I've been building homemade water guns for over a year in the style of a 2 inch diameter piston water cannon. It gets its air from 3/8 inch air hose wrapped around it so that I can have the cannon ready on standby and take the valve "safety" off whenever I want to fire. For a brief time, I was able to get an 80 ft. (70 ft. effective) range at 150 psi, but have since taken it apart to make it better (and because I made mistakes).
My history aside, you guys have some killer ideas in this forum, and I hope you like mine.

As you know, regular APH water guns have separate tanks for air and water, and you force the water in your pump through one way valves to pressurize air. This results in top heavy setups that you can only hold upright, are not linear, and drop off pressure quickly.
Idea #1 is to put a piston in between the air and the water so it can be moved about, and to move the air chamber to a horizontal position, more resembling a water cannon, and allowing for greater capacity.
Normal APH's drop off pressure quickly because they essentially have small volume of air that start out at normal pressure.
Idea #2 is to pre-pressurize the air and install a pressure regulator similar to SSCBen's CAPH, to where there is the pipe with the piston in it (1''-2'' ID) which compresses air to purely air pipes which wrap around the main pipe (for ergonomics). A key difference is the addition of a ball valve bypass which can be opened to allow air to get around the pressure regulator (if the pressure regulator acts like a check valve, which some do), and then close to allow constant pressure (100+ psi) the other way.
A lot of aspects are similar to a water cannon and many to a CAPH. But what limits a CAPH (sorry, off topic from APH), is the need for external pressurization and replenishing of air. The Idea #2 I told (I'll post many drawings later) does not require extra air, because the system is contained from the bypass.

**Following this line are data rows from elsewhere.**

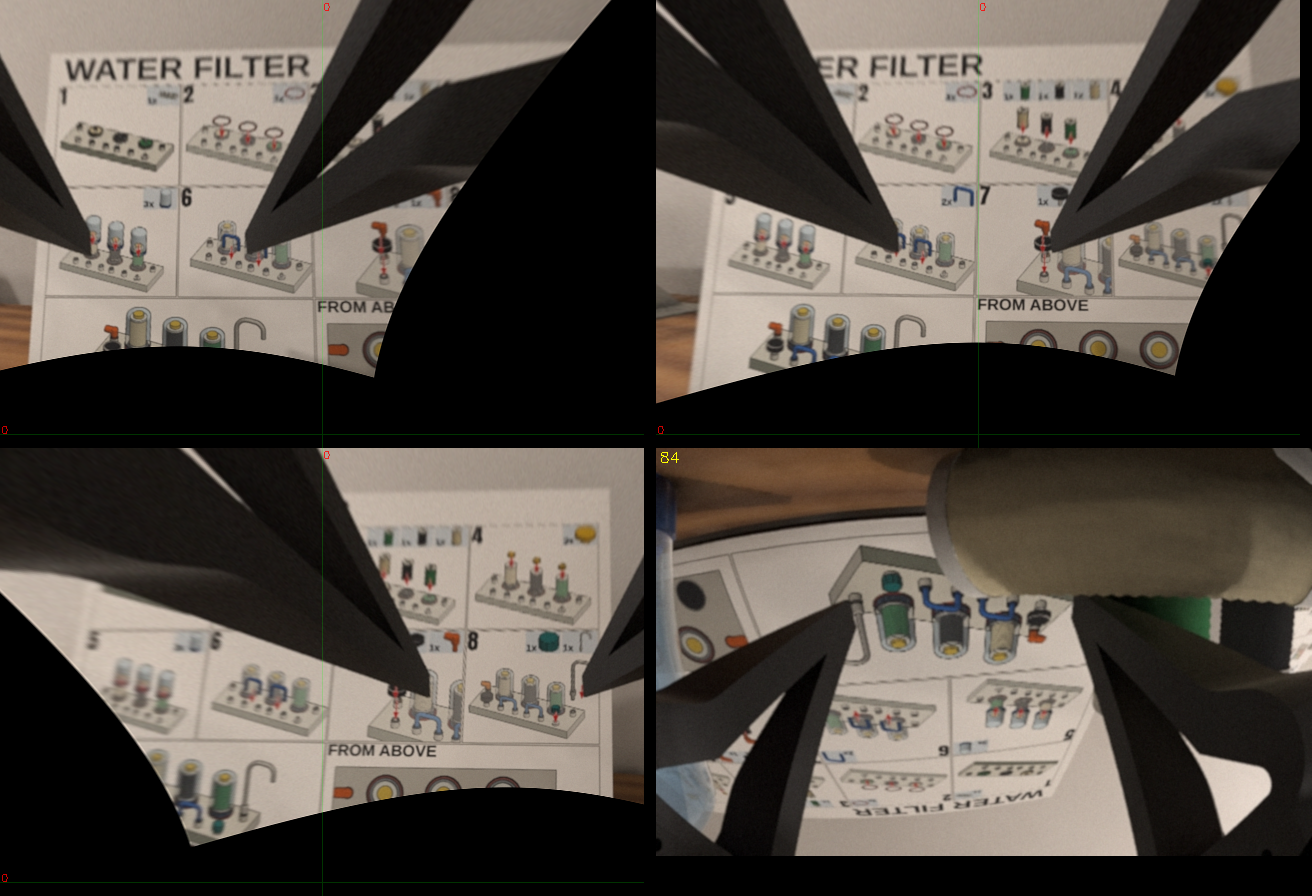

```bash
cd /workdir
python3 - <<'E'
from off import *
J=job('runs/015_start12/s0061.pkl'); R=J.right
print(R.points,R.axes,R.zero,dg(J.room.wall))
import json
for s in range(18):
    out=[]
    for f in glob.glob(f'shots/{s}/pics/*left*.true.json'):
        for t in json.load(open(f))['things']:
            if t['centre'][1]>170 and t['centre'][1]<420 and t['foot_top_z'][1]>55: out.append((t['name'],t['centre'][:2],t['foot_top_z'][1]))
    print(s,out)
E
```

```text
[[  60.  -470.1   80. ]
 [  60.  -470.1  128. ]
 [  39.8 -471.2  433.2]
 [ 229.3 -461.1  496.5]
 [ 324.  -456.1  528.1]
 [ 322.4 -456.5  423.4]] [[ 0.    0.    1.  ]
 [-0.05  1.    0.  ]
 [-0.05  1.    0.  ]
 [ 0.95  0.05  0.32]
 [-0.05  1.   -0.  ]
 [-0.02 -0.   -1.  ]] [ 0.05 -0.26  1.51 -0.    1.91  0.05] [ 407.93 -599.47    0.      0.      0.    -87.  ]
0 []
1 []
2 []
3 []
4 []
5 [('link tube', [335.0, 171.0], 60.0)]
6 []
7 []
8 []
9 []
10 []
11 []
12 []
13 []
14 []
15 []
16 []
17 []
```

Idea #3 is to use the same pump for both pressurizing air and water. Instead of the fluid coming in the first check valve and being pushed out the second, the fluid has a choice of two (second check valves), one being sorted exclusively for air and the other only for water. The flow can be redirected into two possible paths: one to the air tank, and the other to the water chamber.
So in total, the water gun would require 2-3 Check Valves (depending on configuration) and 4 ball valves (1 for water flow path, 1 for air flow path, 1 for pressure reducer bypass, and 1 to shoot the water).
Again, I'm going to post a few pictures to make what I'm saying make sense. The packaging is the difficult part. How do you like it? Tell me if it makes sense, if you love it, hate it, or any of that.
Edit: When I said pictures, I meant drawings because this is just a concept. Sorry for the confusion.